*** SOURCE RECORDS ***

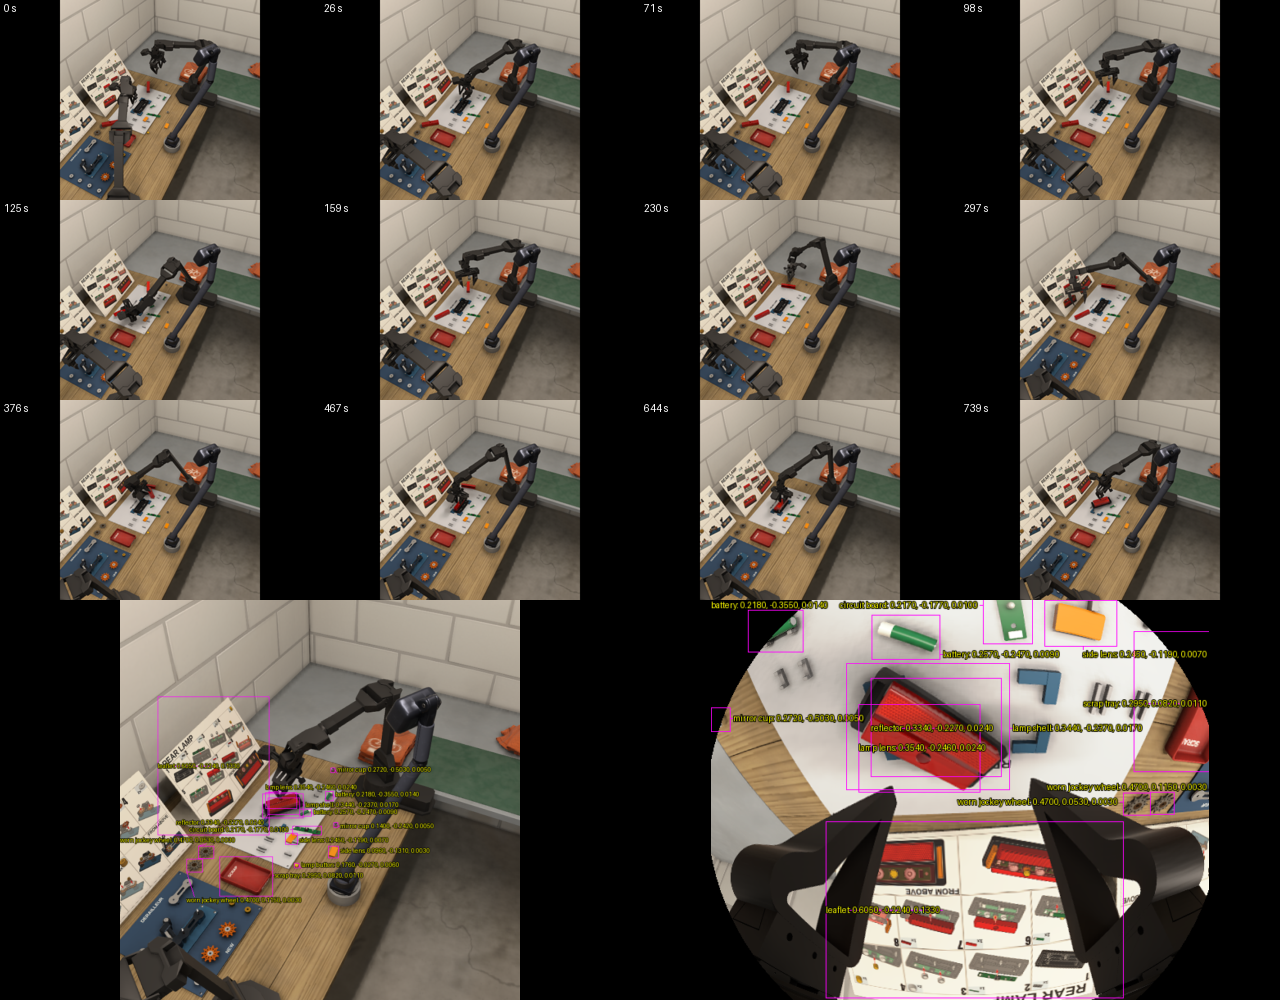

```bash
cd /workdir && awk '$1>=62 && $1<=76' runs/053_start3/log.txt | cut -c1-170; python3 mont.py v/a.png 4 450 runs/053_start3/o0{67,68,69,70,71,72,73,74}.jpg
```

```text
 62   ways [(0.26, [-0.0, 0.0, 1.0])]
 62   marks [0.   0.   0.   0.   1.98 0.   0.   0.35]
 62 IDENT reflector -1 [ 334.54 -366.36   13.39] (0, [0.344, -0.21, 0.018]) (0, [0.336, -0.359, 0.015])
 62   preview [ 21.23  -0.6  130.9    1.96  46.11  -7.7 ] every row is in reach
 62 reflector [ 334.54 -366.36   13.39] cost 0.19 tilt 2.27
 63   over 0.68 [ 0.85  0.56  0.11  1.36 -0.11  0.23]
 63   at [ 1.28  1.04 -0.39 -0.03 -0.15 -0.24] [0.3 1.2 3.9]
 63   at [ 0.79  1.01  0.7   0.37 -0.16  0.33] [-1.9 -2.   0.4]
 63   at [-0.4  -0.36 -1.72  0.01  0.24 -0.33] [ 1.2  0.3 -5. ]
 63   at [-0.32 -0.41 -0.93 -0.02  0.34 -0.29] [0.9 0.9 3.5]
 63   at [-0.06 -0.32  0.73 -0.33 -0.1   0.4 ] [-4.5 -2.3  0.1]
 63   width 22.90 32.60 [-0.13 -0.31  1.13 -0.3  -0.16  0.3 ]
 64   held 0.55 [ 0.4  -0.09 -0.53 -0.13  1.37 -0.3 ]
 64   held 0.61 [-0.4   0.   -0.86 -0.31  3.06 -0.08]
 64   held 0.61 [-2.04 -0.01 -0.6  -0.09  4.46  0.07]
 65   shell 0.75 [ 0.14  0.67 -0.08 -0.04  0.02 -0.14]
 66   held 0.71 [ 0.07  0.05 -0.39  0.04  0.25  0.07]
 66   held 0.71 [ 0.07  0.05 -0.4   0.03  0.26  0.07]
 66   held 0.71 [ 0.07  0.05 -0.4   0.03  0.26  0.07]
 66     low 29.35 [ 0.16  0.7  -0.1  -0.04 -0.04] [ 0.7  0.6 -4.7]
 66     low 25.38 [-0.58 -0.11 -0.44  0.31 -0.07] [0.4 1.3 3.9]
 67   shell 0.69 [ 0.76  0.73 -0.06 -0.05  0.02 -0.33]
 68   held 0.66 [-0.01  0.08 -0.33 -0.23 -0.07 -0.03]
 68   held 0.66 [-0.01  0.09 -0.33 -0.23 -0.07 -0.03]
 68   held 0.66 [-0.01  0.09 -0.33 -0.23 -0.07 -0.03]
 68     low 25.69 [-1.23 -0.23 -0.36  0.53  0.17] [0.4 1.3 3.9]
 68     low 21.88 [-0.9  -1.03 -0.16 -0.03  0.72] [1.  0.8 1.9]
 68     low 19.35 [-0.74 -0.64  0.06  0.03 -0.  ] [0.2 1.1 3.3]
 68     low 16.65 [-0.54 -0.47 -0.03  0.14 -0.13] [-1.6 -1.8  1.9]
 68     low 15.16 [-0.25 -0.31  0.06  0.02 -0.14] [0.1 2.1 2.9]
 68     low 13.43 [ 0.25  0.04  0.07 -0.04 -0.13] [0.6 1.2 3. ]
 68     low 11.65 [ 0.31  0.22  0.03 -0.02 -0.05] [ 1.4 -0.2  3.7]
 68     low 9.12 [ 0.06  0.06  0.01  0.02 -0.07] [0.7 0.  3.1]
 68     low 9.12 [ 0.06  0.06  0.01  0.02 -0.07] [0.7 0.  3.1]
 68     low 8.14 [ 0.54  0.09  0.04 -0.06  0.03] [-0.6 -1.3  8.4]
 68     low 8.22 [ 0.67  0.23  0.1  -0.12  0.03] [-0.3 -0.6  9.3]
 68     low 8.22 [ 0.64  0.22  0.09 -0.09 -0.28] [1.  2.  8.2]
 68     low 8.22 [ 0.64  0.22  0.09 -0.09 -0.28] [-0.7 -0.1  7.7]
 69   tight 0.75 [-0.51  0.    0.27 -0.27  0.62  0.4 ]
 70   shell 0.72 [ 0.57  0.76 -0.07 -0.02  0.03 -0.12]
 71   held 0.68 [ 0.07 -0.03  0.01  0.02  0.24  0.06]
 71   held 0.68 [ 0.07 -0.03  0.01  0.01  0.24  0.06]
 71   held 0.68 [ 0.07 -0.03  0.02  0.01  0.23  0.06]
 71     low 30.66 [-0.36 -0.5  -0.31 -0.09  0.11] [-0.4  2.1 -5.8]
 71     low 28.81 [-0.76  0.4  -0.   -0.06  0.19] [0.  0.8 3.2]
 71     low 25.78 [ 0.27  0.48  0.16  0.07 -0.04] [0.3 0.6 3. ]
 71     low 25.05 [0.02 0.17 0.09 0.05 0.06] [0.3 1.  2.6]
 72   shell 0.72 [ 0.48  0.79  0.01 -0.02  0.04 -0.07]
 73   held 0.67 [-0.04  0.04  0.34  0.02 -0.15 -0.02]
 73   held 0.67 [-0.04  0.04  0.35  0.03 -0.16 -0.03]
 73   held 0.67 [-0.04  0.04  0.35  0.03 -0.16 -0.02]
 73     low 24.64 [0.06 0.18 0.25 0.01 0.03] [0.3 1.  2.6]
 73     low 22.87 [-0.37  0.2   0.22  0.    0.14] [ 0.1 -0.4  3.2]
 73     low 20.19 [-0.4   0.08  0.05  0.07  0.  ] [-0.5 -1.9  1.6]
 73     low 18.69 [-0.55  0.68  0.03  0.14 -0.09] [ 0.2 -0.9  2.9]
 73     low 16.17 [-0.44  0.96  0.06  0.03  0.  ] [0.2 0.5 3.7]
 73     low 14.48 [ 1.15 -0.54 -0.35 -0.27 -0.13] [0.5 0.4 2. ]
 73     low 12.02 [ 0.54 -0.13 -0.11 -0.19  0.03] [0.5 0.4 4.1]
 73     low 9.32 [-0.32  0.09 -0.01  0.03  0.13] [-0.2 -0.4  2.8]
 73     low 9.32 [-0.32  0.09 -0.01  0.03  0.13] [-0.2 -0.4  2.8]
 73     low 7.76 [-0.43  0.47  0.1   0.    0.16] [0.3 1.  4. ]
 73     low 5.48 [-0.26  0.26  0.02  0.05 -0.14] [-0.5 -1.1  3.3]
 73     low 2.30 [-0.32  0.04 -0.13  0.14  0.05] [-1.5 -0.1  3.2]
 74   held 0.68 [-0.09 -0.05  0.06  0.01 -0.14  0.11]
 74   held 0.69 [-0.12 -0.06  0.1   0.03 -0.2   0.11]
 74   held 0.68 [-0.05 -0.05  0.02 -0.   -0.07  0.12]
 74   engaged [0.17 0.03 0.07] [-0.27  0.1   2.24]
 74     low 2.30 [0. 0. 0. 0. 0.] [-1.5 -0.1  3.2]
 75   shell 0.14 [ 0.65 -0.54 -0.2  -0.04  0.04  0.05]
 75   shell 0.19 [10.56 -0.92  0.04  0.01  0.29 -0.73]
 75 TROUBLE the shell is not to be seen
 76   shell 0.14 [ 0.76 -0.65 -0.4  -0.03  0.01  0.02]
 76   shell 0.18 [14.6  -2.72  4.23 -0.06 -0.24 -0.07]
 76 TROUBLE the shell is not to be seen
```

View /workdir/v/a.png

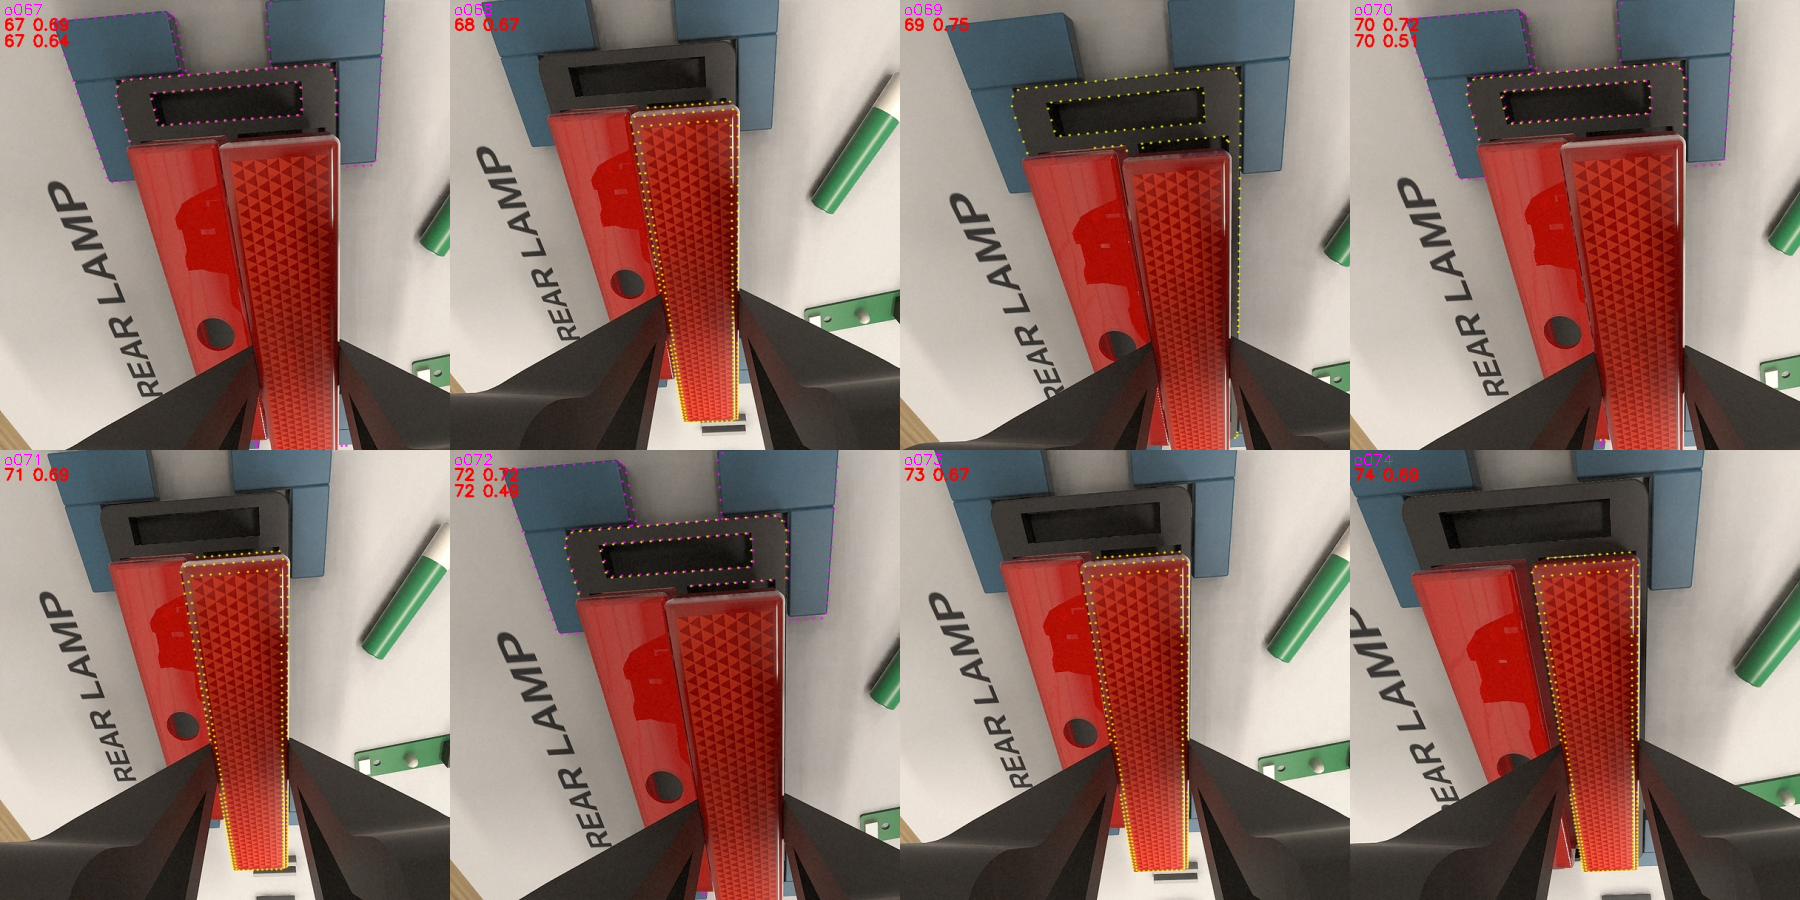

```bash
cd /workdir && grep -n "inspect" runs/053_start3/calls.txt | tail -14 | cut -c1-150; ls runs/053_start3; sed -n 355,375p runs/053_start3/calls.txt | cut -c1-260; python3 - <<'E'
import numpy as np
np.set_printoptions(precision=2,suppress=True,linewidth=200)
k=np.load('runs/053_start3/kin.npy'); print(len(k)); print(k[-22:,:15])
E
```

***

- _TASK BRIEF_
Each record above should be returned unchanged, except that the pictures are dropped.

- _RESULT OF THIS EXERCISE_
```bash
cd /workdir && awk '$1>=62 && $1<=76' runs/053_start3/log.txt | cut -c1-170; python3 mont.py v/a.png 4 450 runs/053_start3/o0{67,68,69,70,71,72,73,74}.jpg
```

```text
 62   ways [(0.26, [-0.0, 0.0, 1.0])]
 62   marks [0.   0.   0.   0.   1.98 0.   0.   0.35]
 62 IDENT reflector -1 [ 334.54 -366.36   13.39] (0, [0.344, -0.21, 0.018]) (0, [0.336, -0.359, 0.015])
 62   preview [ 21.23  -0.6  130.9    1.96  46.11  -7.7 ] every row is in reach
 62 reflector [ 334.54 -366.36   13.39] cost 0.19 tilt 2.27
 63   over 0.68 [ 0.85  0.56  0.11  1.36 -0.11  0.23]
 63   at [ 1.28  1.04 -0.39 -0.03 -0.15 -0.24] [0.3 1.2 3.9]
 63   at [ 0.79  1.01  0.7   0.37 -0.16  0.33] [-1.9 -2.   0.4]
 63   at [-0.4  -0.36 -1.72  0.01  0.24 -0.33] [ 1.2  0.3 -5. ]
 63   at [-0.32 -0.41 -0.93 -0.02  0.34 -0.29] [0.9 0.9 3.5]
 63   at [-0.06 -0.32  0.73 -0.33 -0.1   0.4 ] [-4.5 -2.3  0.1]
 63   width 22.90 32.60 [-0.13 -0.31  1.13 -0.3  -0.16  0.3 ]
 64   held 0.55 [ 0.4  -0.09 -0.53 -0.13  1.37 -0.3 ]
 64   held 0.61 [-0.4   0.   -0.86 -0.31  3.06 -0.08]
 64   held 0.61 [-2.04 -0.01 -0.6  -0.09  4.46  0.07]
 65   shell 0.75 [ 0.14  0.67 -0.08 -0.04  0.02 -0.14]
 66   held 0.71 [ 0.07  0.05 -0.39  0.04  0.25  0.07]
 66   held 0.71 [ 0.07  0.05 -0.4   0.03  0.26  0.07]
 66   held 0.71 [ 0.07  0.05 -0.4   0.03  0.26  0.07]
 66     low 29.35 [ 0.16  0.7  -0.1  -0.04 -0.04] [ 0.7  0.6 -4.7]
 66     low 25.38 [-0.58 -0.11 -0.44  0.31 -0.07] [0.4 1.3 3.9]
 67   shell 0.69 [ 0.76  0.73 -0.06 -0.05  0.02 -0.33]
 68   held 0.66 [-0.01  0.08 -0.33 -0.23 -0.07 -0.03]
 68   held 0.66 [-0.01  0.09 -0.33 -0.23 -0.07 -0.03]
 68   held 0.66 [-0.01  0.09 -0.33 -0.23 -0.07 -0.03]
 68     low 25.69 [-1.23 -0.23 -0.36  0.53  0.17] [0.4 1.3 3.9]
 68     low 21.88 [-0.9  -1.03 -0.16 -0.03  0.72] [1.  0.8 1.9]
 68     low 19.35 [-0.74 -0.64  0.06  0.03 -0.  ] [0.2 1.1 3.3]
 68     low 16.65 [-0.54 -0.47 -0.03  0.14 -0.13] [-1.6 -1.8  1.9]
 68     low 15.16 [-0.25 -0.31  0.06  0.02 -0.14] [0.1 2.1 2.9]
 68     low 13.43 [ 0.25  0.04  0.07 -0.04 -0.13] [0.6 1.2 3. ]
 68     low 11.65 [ 0.31  0.22  0.03 -0.02 -0.05] [ 1.4 -0.2  3.7]
 68     low 9.12 [ 0.06  0.06  0.01  0.02 -0.07] [0.7 0.  3.1]
 68     low 9.12 [ 0.06  0.06  0.01  0.02 -0.07] [0.7 0.  3.1]
 68     low 8.14 [ 0.54  0.09  0.04 -0.06  0.03] [-0.6 -1.3  8.4]
 68     low 8.22 [ 0.67  0.23  0.1  -0.12  0.03] [-0.3 -0.6  9.3]
 68     low 8.22 [ 0.64  0.22  0.09 -0.09 -0.28] [1.  2.  8.2]
 68     low 8.22 [ 0.64  0.22  0.09 -0.09 -0.28] [-0.7 -0.1  7.7]
 69   tight 0.75 [-0.51  0.    0.27 -0.27  0.62  0.4 ]
 70   shell 0.72 [ 0.57  0.76 -0.07 -0.02  0.03 -0.12]
 71   held 0.68 [ 0.07 -0.03  0.01  0.02  0.24  0.06]
 71   held 0.68 [ 0.07 -0.03  0.01  0.01  0.24  0.06]
 71   held 0.68 [ 0.07 -0.03  0.02  0.01  0.23  0.06]
 71     low 30.66 [-0.36 -0.5  -0.31 -0.09  0.11] [-0.4  2.1 -5.8]
 71     low 28.81 [-0.76  0.4  -0.   -0.06  0.19] [0.  0.8 3.2]
 71     low 25.78 [ 0.27  0.48  0.16  0.07 -0.04] [0.3 0.6 3. ]
 71     low 25.05 [0.02 0.17 0.09 0.05 0.06] [0.3 1.  2.6]
 72   shell 0.72 [ 0.48  0.79  0.01 -0.02  0.04 -0.07]
 73   held 0.67 [-0.04  0.04  0.34  0.02 -0.15 -0.02]
 73   held 0.67 [-0.04  0.04  0.35  0.03 -0.16 -0.03]
 73   held 0.67 [-0.04  0.04  0.35  0.03 -0.16 -0.02]
 73     low 24.64 [0.06 0.18 0.25 0.01 0.03] [0.3 1.  2.6]
 73     low 22.87 [-0.37  0.2   0.22  0.    0.14] [ 0.1 -0.4  3.2]
 73     low 20.19 [-0.4   0.08  0.05  0.07  0.  ] [-0.5 -1.9  1.6]
 73     low 18.69 [-0.55  0.68  0.03  0.14 -0.09] [ 0.2 -0.9  2.9]
 73     low 16.17 [-0.44  0.96  0.06  0.03  0.  ] [0.2 0.5 3.7]
 73     low 14.48 [ 1.15 -0.54 -0.35 -0.27 -0.13] [0.5 0.4 2. ]
 73     low 12.02 [ 0.54 -0.13 -0.11 -0.19  0.03] [0.5 0.4 4.1]
 73     low 9.32 [-0.32  0.09 -0.01  0.03  0.13] [-0.2 -0.4  2.8]
 73     low 9.32 [-0.32  0.09 -0.01  0.03  0.13] [-0.2 -0.4  2.8]
 73     low 7.76 [-0.43  0.47  0.1   0.    0.16] [0.3 1.  4. ]
 73     low 5.48 [-0.26  0.26  0.02  0.05 -0.14] [-0.5 -1.1  3.3]
 73     low 2.30 [-0.32  0.04 -0.13  0.14  0.05] [-1.5 -0.1  3.2]
 74   held 0.68 [-0.09 -0.05  0.06  0.01 -0.14  0.11]
 74   held 0.69 [-0.12 -0.06  0.1   0.03 -0.2   0.11]
 74   held 0.68 [-0.05 -0.05  0.02 -0.   -0.07  0.12]
 74   engaged [0.17 0.03 0.07] [-0.27  0.1   2.24]
 74     low 2.30 [0. 0. 0. 0. 0.] [-1.5 -0.1  3.2]
 75   shell 0.14 [ 0.65 -0.54 -0.2  -0.04  0.04  0.05]
 75   shell 0.19 [10.56 -0.92  0.04  0.01  0.29 -0.73]
 75 TROUBLE the shell is not to be seen
 76   shell 0.14 [ 0.76 -0.65 -0.4  -0.03  0.01  0.02]
 76   shell 0.18 [14.6  -2.72  4.23 -0.06 -0.24 -0.07]
 76 TROUBLE the shell is not to be seen
```

View /workdir/v/a.png


```bash
cd /workdir && grep -n "inspect" runs/053_start3/calls.txt | tail -14 | cut -c1-150; ls runs/053_start3; sed -n 355,375p runs/053_start3/calls.txt | cut -c1-260; python3 - <<'E'
import numpy as np
np.set_printoptions(precision=2,suppress=True,linewidth=200)
k=np.load('runs/053_start3/kin.npy'); print(len(k)); print(k[-22:,:15])
E
```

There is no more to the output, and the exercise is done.